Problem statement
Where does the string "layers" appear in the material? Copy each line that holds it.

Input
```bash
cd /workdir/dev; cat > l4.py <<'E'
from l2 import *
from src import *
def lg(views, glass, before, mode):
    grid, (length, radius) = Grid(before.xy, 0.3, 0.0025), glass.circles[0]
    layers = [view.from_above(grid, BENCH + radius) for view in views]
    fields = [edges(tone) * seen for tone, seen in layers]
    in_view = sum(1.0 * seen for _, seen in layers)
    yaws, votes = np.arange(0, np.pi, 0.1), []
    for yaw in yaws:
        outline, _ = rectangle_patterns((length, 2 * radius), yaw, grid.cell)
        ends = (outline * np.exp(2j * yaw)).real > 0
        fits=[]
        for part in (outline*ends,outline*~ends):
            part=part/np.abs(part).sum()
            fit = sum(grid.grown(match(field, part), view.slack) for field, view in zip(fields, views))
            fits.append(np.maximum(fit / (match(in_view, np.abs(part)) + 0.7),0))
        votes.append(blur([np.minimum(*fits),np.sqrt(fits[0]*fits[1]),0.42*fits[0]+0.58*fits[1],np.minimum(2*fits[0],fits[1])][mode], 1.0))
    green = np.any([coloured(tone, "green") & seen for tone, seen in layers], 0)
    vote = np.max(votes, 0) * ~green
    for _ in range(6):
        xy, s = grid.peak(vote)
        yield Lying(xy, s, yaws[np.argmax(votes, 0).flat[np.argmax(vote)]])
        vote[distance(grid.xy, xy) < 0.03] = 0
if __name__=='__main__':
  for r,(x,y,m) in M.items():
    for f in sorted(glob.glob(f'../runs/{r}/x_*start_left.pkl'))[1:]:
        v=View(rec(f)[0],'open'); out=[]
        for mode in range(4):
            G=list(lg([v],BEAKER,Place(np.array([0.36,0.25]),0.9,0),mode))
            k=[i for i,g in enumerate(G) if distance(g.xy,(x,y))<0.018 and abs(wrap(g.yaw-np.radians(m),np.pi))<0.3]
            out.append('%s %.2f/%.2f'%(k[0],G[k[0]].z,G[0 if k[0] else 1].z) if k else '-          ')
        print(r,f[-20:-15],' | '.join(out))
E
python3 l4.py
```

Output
    layers = [view.from_above(grid, BENCH + radius) for view in views]
    fields = [edges(tone) * seen for tone, seen in layers]
    in_view = sum(1.0 * seen for _, seen in layers)
    green = np.any([coloured(tone, "green") & seen for tone, seen in layers], 0)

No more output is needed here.